I’m honoured to be invited to be an active part of the Legs Matter coalition as a Patient Partner. I’m passionate about education and have a keen interest in health literacies & patient empowerment. I work in Higher Education and have recently joined the Patient Participation Group at my local Medical Practice as I want to make a difference and take action to improve things for patients.
I feel like I’m constantly having to tell my story and translate what I have experienced over a 20+ year period to health practitioners, managers and friends and family. Can you relate to this constant re-telling?
I have experienced leg issues since my 20’s, with swelling (what I now know is oedema) and issues with my circulation including varicose veins and, now in my 40’s, chronic venous insufficiency, secondary lymphovenous insufficiency along with venous eczema and dyshidrotic eczema on my feet. I have had two surgical interventions including stripping and radio frequency ablation on both legs and, as of last year, am a life-long friend of compression stockings!
I identify as disabled under the Equality Act as my venous disease does have a substantial and long-term adverse effect on my ability to carry out normal day-to-day activities. It’s taken a lot of confidence to navigate the healthcare system, and I still don’t think I’m there, but was recently referred to a local Lymphoedema Specialist Service and am now receiving treatment. I am very grateful to the practitioners in this Specialist Service as, for the first time in a very long time, I feel listened to and understood and this is how all patients should feel when communicating with their healthcare practitioner.
Being part of Legs Matter
Like too many others, it’s fair to say that my journey hasn’t been easy, and I have very much had to advocate for myself and do the research so that I can ask for the right help.

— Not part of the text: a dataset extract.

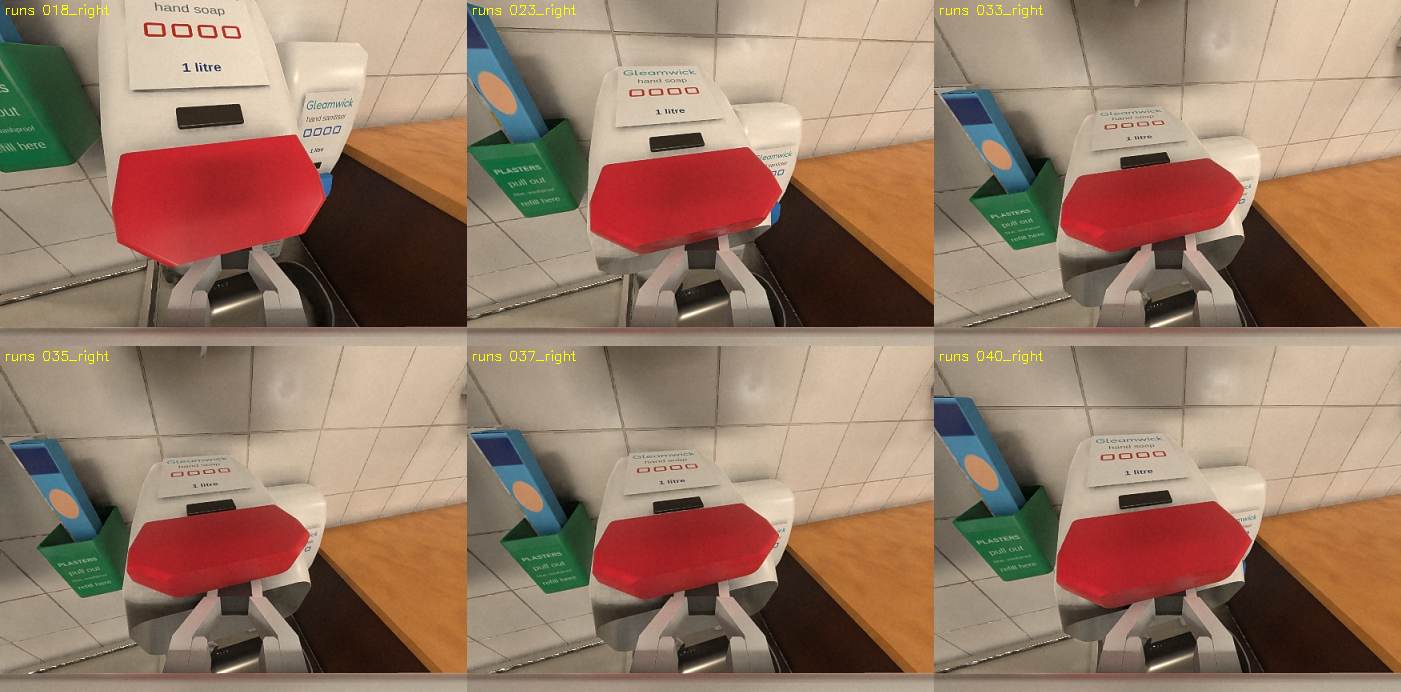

I’m aware of my privilege as someone with the digital and research skills needed to navigate information relating to my disease, but I know many patients don’t have access to the right information or even know where to start and I want to see more social justice in the system.
I feel motivated to increase awareness and understanding of lower leg and foot conditions beyond my local community, and I hope that sharing my perspective as someone with lived experience, will allow me to stand up for legs and amplify the voices of other patients who’s lives have been negatively impacted by lower leg and foot conditions. The Legs Matter manifesto very much connects to my personal values and I can’t wait to meet the rest of the group!